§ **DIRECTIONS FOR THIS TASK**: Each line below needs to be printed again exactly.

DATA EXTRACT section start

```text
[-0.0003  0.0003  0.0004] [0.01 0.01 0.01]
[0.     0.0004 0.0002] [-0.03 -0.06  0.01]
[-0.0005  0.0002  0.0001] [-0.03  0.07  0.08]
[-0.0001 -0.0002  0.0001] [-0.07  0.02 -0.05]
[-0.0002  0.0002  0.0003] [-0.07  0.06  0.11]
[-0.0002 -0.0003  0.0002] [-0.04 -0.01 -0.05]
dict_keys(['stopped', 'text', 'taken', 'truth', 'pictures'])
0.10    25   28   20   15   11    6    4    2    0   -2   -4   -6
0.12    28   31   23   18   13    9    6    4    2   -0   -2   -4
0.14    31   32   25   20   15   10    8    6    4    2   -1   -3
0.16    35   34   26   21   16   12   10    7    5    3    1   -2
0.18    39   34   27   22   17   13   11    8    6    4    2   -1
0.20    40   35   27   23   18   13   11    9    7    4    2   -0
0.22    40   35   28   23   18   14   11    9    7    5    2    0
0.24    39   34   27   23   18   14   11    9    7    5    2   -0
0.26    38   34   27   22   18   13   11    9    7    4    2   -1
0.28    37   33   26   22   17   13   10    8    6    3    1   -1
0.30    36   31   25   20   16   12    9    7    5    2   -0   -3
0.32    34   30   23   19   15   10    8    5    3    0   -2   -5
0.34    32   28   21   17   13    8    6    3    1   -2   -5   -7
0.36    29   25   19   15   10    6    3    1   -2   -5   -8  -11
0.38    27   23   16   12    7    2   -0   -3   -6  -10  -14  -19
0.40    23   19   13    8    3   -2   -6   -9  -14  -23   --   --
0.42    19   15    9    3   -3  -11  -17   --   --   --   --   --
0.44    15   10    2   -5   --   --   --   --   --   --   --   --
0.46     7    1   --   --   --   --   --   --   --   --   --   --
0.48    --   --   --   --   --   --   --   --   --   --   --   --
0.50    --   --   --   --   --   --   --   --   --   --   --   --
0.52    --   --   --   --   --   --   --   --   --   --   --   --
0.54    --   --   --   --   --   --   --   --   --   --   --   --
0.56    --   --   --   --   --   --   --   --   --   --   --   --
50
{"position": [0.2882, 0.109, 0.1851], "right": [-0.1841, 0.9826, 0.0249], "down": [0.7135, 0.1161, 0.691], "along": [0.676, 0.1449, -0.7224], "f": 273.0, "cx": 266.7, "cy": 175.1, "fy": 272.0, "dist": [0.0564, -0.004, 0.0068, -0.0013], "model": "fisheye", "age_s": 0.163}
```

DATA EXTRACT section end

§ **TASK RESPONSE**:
```text
[-0.0003  0.0003  0.0004] [0.01 0.01 0.01]
[0.     0.0004 0.0002] [-0.03 -0.06  0.01]
[-0.0005  0.0002  0.0001] [-0.03  0.07  0.08]
[-0.0001 -0.0002  0.0001] [-0.07  0.02 -0.05]
[-0.0002  0.0002  0.0003] [-0.07  0.06  0.11]
[-0.0002 -0.0003  0.0002] [-0.04 -0.01 -0.05]
dict_keys(['stopped', 'text', 'taken', 'truth', 'pictures'])
0.10    25   28   20   15   11    6    4    2    0   -2   -4   -6
0.12    28   31   23   18   13    9    6    4    2   -0   -2   -4
0.14    31   32   25   20   15   10    8    6    4    2   -1   -3
0.16    35   34   26   21   16   12   10    7    5    3    1   -2
0.18    39   34   27   22   17   13   11    8    6    4    2   -1
0.20    40   35   27   23   18   13   11    9    7    4    2   -0
0.22    40   35   28   23   18   14   11    9    7    5    2    0
0.24    39   34   27   23   18   14   11    9    7    5    2   -0
0.26    38   34   27   22   18   13   11    9    7    4    2   -1
0.28    37   33   26   22   17   13   10    8    6    3    1   -1
0.30    36   31   25   20   16   12    9    7    5    2   -0   -3
0.32    34   30   23   19   15   10    8    5    3    0   -2   -5
0.34    32   28   21   17   13    8    6    3    1   -2   -5   -7
0.36    29   25   19   15   10    6    3    1   -2   -5   -8  -11
0.38    27   23   16   12    7    2   -0   -3   -6  -10  -14  -19
0.40    23   19   13    8    3   -2   -6   -9  -14  -23   --   --
0.42    19   15    9    3   -3  -11  -17   --   --   --   --   --
0.44    15   10    2   -5   --   --   --   --   --   --   --   --
0.46     7    1   --   --   --   --   --   --   --   --   --   --
0.48    --   --   --   --   --   --   --   --   --   --   --   --
0.50    --   --   --   --   --   --   --   --   --   --   --   --
0.52    --   --   --   --   --   --   --   --   --   --   --   --
0.54    --   --   --   --   --   --   --   --   --   --   --   --
0.56    --   --   --   --   --   --   --   --   --   --   --   --
50
{"position": [0.2882, 0.109, 0.1851], "right": [-0.1841, 0.9826, 0.0249], "down": [0.7135, 0.1161, 0.691], "along": [0.676, 0.1449, -0.7224], "f": 273.0, "cx": 266.7, "cy": 175.1, "fy": 272.0, "dist": [0.0564, -0.004, 0.0068, -0.0013], "model": "fisheye", "age_s": 0.163}
```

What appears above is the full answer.